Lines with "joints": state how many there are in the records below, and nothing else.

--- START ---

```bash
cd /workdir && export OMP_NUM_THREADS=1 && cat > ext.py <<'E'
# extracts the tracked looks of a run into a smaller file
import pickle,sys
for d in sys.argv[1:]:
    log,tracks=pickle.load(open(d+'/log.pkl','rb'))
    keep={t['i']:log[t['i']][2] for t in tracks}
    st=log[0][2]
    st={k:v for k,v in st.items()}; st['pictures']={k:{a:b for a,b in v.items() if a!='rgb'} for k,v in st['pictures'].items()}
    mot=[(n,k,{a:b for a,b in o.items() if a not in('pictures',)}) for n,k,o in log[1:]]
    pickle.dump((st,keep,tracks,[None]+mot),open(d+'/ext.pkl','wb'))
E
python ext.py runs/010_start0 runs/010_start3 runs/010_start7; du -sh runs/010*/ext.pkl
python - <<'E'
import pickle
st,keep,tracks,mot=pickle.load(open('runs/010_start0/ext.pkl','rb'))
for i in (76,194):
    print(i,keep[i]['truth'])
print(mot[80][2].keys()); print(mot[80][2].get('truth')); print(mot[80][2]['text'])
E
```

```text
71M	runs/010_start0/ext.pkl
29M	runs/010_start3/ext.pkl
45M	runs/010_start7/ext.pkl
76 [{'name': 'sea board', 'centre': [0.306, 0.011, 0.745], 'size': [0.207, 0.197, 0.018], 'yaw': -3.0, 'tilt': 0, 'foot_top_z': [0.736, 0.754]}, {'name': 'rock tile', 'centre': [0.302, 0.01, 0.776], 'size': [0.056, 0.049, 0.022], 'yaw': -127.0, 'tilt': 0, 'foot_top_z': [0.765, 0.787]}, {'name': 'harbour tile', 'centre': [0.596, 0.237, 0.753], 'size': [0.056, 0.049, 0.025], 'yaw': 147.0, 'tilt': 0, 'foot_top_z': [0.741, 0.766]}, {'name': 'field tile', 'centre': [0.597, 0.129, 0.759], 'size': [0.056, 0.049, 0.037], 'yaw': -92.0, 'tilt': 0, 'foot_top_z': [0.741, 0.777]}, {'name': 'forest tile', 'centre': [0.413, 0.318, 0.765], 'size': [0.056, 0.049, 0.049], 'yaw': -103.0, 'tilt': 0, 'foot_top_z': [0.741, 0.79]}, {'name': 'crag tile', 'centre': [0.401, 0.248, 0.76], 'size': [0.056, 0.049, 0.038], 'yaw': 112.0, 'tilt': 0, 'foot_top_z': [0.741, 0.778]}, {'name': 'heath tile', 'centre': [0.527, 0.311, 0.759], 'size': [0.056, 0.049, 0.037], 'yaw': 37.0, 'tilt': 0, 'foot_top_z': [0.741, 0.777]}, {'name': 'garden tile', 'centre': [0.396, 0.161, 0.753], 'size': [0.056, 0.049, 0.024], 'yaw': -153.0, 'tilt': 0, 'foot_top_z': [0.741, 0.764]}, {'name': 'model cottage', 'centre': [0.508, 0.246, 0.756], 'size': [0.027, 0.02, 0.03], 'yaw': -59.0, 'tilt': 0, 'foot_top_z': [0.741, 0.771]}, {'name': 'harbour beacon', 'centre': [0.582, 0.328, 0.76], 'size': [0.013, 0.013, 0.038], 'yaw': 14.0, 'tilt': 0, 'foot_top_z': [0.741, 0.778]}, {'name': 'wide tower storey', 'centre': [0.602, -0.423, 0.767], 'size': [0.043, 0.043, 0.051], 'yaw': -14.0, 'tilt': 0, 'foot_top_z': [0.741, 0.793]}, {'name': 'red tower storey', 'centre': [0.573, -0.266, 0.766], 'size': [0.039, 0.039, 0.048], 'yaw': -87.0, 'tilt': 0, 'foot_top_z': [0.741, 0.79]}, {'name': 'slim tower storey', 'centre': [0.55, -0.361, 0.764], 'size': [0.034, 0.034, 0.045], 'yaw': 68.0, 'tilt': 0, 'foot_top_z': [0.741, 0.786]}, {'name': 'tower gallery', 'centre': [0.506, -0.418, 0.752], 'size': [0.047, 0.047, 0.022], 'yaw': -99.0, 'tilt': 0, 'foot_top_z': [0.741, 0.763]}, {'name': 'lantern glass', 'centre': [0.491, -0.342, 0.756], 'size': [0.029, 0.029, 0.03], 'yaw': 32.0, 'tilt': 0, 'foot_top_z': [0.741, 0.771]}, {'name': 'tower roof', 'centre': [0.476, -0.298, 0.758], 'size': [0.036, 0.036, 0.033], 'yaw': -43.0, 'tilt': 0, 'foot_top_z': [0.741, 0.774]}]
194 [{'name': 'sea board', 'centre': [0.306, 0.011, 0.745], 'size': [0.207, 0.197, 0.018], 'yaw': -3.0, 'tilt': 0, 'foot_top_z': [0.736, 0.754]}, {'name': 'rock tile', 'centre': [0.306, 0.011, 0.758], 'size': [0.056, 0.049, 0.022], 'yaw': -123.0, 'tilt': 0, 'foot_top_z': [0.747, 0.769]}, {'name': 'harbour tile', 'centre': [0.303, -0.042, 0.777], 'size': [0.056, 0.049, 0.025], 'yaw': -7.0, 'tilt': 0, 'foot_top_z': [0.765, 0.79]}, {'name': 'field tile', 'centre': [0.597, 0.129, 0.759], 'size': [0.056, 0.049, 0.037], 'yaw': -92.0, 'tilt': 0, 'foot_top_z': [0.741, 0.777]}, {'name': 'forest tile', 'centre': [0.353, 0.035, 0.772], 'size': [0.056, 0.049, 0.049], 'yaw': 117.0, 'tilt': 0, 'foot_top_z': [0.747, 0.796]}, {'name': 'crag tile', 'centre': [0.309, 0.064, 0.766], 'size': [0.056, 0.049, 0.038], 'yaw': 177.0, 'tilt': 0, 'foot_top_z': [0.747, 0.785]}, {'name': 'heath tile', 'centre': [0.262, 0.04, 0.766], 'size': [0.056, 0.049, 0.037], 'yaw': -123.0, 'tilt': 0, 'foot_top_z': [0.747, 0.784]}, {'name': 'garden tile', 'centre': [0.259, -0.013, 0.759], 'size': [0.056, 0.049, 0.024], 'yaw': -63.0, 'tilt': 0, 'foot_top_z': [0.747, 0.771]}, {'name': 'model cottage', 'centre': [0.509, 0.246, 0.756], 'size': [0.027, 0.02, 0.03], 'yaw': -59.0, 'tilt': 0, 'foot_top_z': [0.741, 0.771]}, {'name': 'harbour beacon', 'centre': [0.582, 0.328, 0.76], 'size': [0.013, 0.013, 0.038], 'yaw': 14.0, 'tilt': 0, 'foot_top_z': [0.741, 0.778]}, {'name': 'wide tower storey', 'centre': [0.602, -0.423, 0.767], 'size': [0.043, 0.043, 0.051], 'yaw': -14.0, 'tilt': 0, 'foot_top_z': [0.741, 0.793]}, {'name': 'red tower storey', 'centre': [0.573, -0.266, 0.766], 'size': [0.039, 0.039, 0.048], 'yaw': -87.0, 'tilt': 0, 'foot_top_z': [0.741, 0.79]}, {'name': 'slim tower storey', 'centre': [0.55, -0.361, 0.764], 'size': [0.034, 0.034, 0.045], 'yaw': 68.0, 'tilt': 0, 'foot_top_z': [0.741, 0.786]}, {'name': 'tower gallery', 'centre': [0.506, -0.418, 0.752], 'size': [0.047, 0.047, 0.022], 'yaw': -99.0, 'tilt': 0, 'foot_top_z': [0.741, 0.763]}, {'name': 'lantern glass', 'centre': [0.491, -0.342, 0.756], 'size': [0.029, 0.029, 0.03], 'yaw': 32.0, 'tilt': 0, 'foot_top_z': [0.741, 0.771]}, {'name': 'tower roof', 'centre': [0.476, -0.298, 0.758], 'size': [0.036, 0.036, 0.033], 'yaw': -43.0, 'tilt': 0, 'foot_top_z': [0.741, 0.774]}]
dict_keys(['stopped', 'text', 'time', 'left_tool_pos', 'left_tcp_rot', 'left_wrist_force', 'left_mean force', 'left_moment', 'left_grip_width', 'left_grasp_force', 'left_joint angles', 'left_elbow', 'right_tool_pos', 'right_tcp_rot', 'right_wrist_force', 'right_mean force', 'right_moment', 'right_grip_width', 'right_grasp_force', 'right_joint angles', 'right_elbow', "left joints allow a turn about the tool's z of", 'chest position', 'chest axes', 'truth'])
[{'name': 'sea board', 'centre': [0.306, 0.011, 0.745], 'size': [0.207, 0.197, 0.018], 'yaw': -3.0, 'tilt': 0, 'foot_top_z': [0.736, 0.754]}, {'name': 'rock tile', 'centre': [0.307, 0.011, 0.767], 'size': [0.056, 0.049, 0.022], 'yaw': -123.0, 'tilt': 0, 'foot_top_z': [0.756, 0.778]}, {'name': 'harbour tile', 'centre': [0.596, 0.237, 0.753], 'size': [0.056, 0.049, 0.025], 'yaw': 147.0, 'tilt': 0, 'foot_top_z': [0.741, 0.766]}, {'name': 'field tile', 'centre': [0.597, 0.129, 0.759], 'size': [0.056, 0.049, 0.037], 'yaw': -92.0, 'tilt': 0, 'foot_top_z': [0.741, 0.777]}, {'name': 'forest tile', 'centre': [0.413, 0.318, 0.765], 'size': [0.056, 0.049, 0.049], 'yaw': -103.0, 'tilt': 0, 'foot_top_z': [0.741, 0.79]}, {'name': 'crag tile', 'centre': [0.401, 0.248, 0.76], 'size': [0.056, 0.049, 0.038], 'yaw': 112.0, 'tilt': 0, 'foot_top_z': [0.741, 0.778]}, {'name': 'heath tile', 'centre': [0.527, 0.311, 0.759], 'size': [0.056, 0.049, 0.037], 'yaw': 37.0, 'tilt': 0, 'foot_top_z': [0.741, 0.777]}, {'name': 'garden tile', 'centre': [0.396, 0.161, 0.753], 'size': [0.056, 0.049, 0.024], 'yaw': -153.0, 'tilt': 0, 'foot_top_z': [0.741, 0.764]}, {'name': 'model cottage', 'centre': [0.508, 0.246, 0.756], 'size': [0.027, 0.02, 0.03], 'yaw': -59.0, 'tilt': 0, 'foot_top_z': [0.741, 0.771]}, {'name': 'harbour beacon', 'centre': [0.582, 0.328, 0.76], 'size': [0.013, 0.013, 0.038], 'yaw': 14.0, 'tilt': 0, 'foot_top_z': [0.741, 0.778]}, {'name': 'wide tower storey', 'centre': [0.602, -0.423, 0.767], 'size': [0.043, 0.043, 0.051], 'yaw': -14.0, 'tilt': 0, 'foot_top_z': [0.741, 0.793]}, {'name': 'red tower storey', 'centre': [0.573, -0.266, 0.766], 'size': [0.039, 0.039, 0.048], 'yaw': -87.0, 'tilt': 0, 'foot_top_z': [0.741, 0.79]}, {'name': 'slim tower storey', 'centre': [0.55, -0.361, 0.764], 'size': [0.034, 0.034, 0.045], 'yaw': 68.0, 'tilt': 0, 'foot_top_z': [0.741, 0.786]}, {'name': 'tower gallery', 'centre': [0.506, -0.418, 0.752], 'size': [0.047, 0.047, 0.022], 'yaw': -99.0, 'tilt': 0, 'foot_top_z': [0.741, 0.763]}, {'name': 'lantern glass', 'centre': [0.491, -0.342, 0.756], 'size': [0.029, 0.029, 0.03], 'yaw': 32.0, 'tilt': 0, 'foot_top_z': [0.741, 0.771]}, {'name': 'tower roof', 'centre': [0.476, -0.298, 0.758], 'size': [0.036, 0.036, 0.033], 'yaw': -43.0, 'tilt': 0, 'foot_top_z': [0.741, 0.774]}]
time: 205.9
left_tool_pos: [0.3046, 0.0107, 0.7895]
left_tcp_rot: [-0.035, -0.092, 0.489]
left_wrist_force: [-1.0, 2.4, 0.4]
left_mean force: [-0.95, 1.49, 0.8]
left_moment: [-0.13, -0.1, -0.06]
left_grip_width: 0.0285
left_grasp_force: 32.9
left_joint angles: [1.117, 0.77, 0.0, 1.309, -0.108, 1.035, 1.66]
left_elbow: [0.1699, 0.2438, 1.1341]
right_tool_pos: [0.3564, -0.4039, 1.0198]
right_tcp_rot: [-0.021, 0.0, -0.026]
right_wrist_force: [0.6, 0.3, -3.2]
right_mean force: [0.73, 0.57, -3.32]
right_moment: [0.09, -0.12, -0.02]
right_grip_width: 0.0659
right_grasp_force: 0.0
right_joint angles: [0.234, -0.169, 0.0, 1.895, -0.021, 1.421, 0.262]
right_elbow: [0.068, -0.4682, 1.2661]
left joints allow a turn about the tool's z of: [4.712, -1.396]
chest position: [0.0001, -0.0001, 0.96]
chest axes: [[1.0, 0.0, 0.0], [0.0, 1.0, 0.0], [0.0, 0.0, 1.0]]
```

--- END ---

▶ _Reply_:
2